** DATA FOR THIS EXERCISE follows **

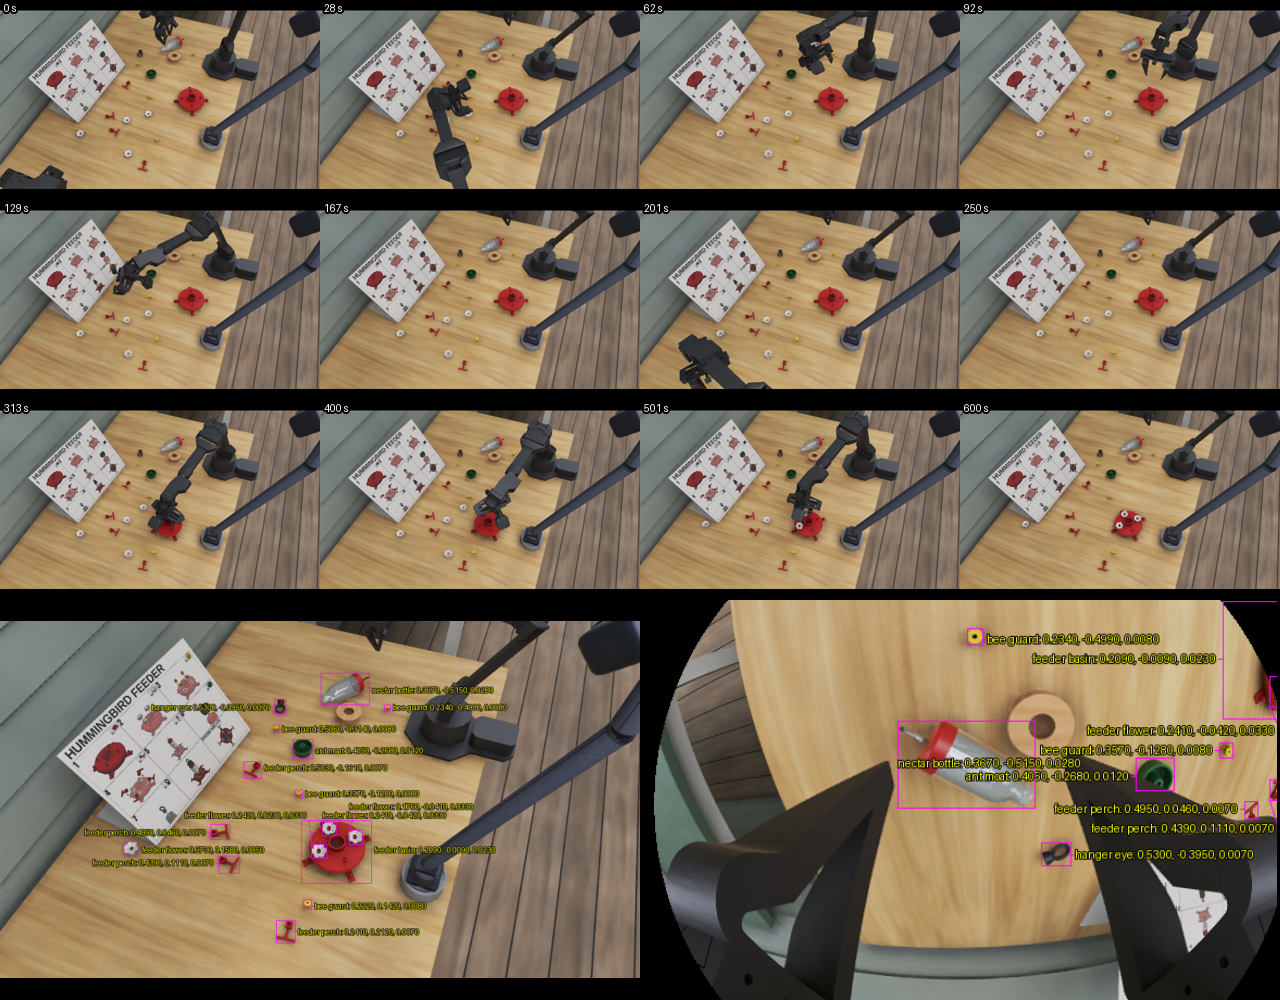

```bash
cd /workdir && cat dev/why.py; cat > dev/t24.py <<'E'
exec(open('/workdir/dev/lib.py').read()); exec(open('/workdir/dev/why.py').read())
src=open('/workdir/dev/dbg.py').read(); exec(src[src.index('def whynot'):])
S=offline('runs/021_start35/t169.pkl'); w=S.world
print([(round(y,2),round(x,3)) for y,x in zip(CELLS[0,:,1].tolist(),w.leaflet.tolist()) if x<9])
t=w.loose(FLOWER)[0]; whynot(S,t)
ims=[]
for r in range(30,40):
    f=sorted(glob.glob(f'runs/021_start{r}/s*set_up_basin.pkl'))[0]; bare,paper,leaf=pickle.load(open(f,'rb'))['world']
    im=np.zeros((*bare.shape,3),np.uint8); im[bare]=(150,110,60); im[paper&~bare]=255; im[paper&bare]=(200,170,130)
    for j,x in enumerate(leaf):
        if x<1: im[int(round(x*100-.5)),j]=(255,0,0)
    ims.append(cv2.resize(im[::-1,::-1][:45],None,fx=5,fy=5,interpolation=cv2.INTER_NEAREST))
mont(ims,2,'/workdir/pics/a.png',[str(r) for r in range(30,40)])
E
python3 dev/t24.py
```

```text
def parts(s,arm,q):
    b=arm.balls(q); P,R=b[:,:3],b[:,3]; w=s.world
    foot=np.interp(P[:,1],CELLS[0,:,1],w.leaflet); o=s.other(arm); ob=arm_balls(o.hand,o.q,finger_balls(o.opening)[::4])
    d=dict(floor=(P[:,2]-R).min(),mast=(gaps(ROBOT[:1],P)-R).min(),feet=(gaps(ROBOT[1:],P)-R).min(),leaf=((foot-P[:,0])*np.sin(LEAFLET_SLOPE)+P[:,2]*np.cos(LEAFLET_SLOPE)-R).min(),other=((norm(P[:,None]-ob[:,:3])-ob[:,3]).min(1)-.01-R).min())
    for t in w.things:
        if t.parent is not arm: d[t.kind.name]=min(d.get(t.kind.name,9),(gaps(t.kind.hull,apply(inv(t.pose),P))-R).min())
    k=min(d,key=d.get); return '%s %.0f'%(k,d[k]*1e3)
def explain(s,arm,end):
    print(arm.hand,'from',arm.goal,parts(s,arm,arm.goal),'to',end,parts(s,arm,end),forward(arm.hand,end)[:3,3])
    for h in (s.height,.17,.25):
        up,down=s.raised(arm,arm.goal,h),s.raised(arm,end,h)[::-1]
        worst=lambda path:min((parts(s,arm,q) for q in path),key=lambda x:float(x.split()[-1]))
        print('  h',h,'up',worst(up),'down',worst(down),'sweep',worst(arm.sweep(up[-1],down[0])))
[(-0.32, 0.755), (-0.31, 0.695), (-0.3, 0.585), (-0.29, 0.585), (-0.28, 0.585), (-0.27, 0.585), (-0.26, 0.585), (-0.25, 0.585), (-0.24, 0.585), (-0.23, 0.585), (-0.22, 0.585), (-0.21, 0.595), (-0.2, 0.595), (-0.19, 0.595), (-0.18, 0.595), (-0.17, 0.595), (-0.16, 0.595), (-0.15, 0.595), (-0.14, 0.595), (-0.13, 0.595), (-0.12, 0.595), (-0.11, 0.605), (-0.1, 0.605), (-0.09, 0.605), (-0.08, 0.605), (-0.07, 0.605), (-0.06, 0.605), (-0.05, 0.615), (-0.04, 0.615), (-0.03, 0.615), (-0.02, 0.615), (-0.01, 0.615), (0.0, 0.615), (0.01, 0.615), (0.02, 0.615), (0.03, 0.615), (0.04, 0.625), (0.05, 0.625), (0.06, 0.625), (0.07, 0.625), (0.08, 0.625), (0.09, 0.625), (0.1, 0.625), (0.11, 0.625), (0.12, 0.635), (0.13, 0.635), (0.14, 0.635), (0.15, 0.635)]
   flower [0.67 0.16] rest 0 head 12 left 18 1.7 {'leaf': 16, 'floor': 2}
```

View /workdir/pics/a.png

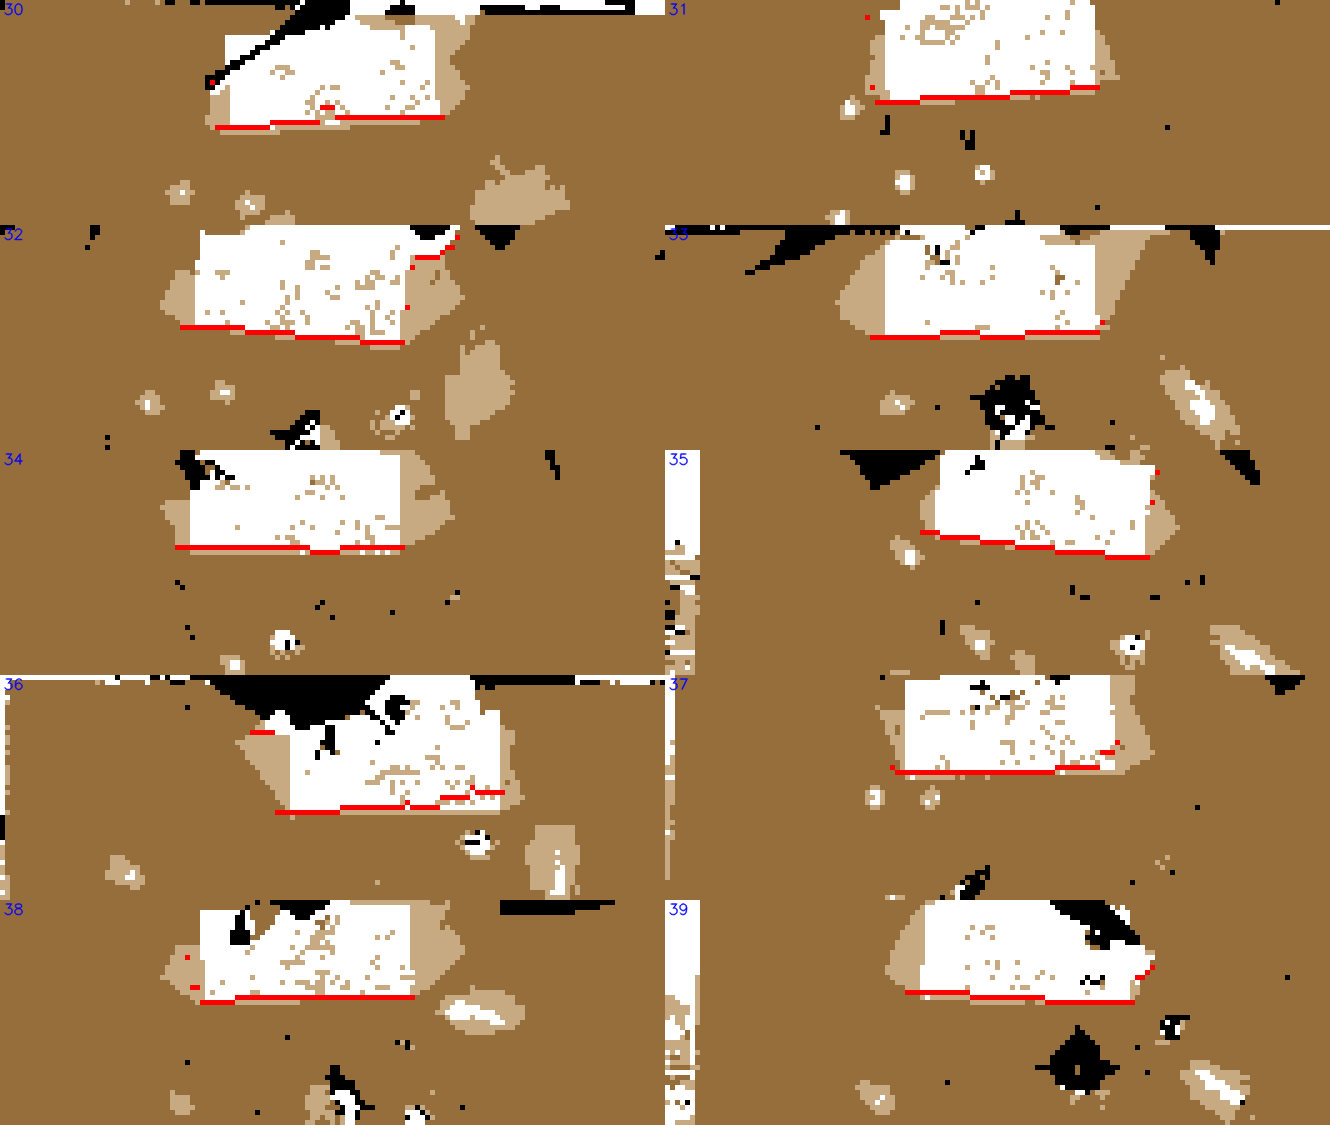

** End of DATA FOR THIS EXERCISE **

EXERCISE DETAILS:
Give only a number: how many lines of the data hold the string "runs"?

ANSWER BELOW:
2